Rifle. Gnarled old hands holding the rifle. Wrinkly old eye staring down the rifle’s sights. The last resident of Cronley, Oklahoma, seated in a chair in Dortmunder’s bedroom.
“Now, Mr. Department of Recovery,” said the hermit, “you can just tell me where Tim Jepson is. And this time, ain’t nobody behind me with no bottle.”
No bottle…
When dawn’s sharp stiletto poked its orange tip into Guffey’s eye through the windowless opening in the Hotel Cronley’s bar’s front wall, he awakened to a splitting headache and a conundrum. Either the infrastructure man’s partner had hit him on the head with three bottles, which seemed excessive, or something funny was going on.
Three bottles. All broken and smashed on the bar floor, all with their corks still jammed tight in their cracked-off necks. And all absolutely stinking . They were dry inside, so it wasn’t merely that the wine had gone bad after all these years; and in any event, the stench seemed to come more from the crusted gunk on the bottles’ outside.

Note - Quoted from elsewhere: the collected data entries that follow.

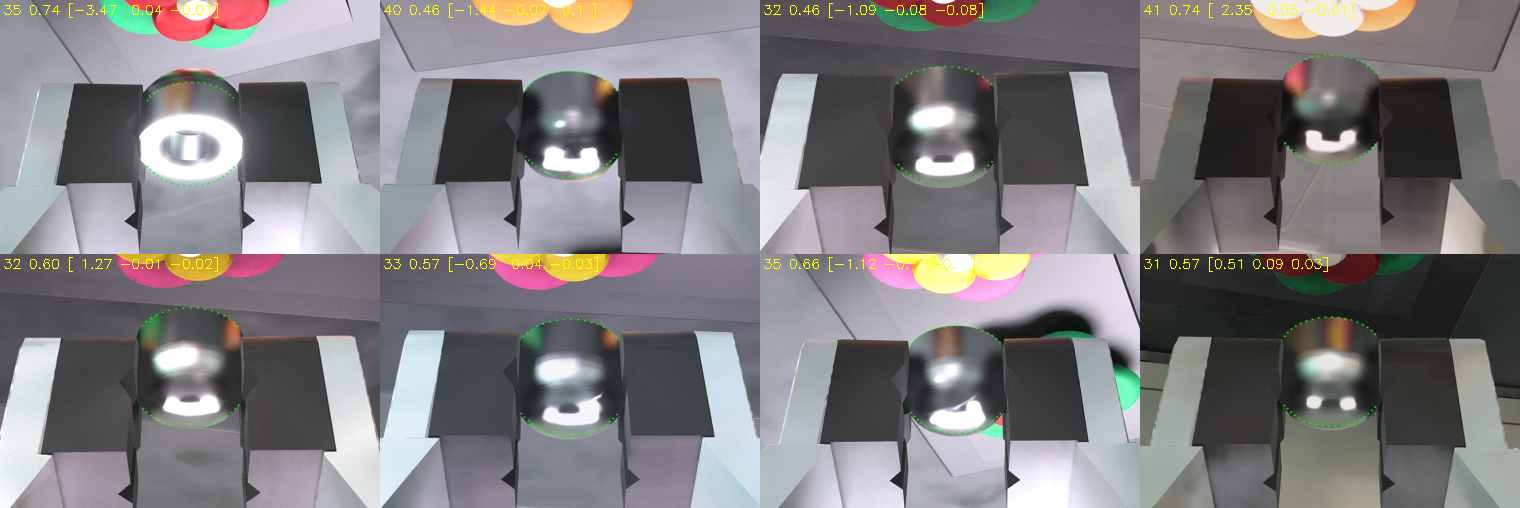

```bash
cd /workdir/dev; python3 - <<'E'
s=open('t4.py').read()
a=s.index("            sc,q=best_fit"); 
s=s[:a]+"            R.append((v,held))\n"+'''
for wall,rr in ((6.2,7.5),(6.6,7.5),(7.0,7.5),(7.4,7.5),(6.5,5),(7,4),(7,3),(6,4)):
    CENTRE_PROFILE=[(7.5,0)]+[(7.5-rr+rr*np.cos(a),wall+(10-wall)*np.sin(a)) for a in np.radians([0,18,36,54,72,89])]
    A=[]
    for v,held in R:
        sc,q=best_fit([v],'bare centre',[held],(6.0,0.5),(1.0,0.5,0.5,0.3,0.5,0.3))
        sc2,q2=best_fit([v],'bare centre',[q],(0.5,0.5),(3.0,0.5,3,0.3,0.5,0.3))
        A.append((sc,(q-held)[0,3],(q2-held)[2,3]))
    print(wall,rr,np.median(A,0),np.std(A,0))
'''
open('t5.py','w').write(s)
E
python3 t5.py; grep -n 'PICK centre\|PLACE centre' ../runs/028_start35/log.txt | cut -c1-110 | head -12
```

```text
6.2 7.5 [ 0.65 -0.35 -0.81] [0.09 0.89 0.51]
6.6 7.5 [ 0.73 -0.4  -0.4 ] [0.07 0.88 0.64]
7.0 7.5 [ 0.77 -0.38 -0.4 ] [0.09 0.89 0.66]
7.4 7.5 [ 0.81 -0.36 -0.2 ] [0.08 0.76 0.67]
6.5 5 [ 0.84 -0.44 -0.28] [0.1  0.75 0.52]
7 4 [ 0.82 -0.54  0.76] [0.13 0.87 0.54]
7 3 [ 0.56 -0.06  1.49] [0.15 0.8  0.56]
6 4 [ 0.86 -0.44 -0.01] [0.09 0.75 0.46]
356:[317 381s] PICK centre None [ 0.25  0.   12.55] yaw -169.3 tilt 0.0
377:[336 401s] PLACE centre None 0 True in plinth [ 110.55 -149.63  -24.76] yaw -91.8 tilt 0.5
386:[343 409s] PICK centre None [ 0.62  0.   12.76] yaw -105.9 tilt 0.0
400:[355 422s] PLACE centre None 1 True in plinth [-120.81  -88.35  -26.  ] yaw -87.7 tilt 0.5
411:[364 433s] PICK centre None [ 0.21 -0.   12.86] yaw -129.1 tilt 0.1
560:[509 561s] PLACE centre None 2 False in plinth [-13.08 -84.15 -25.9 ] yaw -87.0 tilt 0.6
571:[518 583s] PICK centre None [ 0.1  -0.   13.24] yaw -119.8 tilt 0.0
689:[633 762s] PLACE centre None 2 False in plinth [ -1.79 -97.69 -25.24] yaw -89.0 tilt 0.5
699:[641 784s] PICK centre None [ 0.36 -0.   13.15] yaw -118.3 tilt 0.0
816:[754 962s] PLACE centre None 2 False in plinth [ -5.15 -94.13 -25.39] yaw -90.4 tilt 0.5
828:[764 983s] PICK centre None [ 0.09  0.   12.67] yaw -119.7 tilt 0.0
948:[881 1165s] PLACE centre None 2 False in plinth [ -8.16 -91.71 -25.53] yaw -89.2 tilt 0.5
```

Plumbing. The second invader had gone to the basement to look at the plumbing. So did Guffey, reeling a bit from the aftereffects of the blow on the head, and when he found the dismantled trap he knew . By God, it was Tim Jepson after all! Come back for his fourteen thousand dollars, just as Mitch Lynch had said he would. Fourteen thousand dollars hidden all these years in those wine bottles in this dreadful muck river; wasn’t that just like Jepson?
In my hands, Guffey thought inaccurately, and I let him get away. But perhaps all hope was not yet lost. There was still one slender thread in Guffey’s hand: the license plate of that little white automobile. Could he follow that thread? He could but try.
Before noon on that same day, Cronley became at last what it had for so long appeared to be: deserted. Guffey, freshly shaved, garbed in the best of the professors’ stolen clothing, dismantled rifle and more clothing stowed in the knapsack on his back, marched out of Cronley and across the rock-strewn desert toward his long-deferred destiny.
By early evening, he’d walked and hitchhiked as far as a town with a state police barracks, where he reported the hit-and-run driver, offering a description of the car and its license number, plus the welt on the back of his head for evidence. They took the license number and description and ran them through their computer, and they took the welt on the back of his head and ran him through the hospital, giving him the softest night’s sleep and the best food of his entire life, and almost making him give up the quest right there. All a fella had to do, after all, to live in the lap of luxury like this, was step out in front of a bus seven or eight times a year.
But duty called, particularly when the cops came around the hospital next morning to say they knew who’d hit him but there wasn’t much to be done about it. (He’d been counting on this official indifference.) The car, it seemed, was a rental, picked up at the Oklahoma City airport the same day it hit Guffey and turned back in the next day. The miscreants—“New Yorkers: you might know”—were long gone. There wasn’t the slightest mark on the car, nor were there any witnesses, nor had the hospital found anything at all seriously wrong with Guffey (amazingly enough), so there simply wasn’t enough of a case to warrant an interstate inquiry.
Guffey, humble as ever, accepted everything he was told, and asked only one thing in return: Might he have, please, the name and address of the person who had rented the car?
One of the cops grinned at that request and said, “You wouldn’t think of taking the law in your own hands, would you?”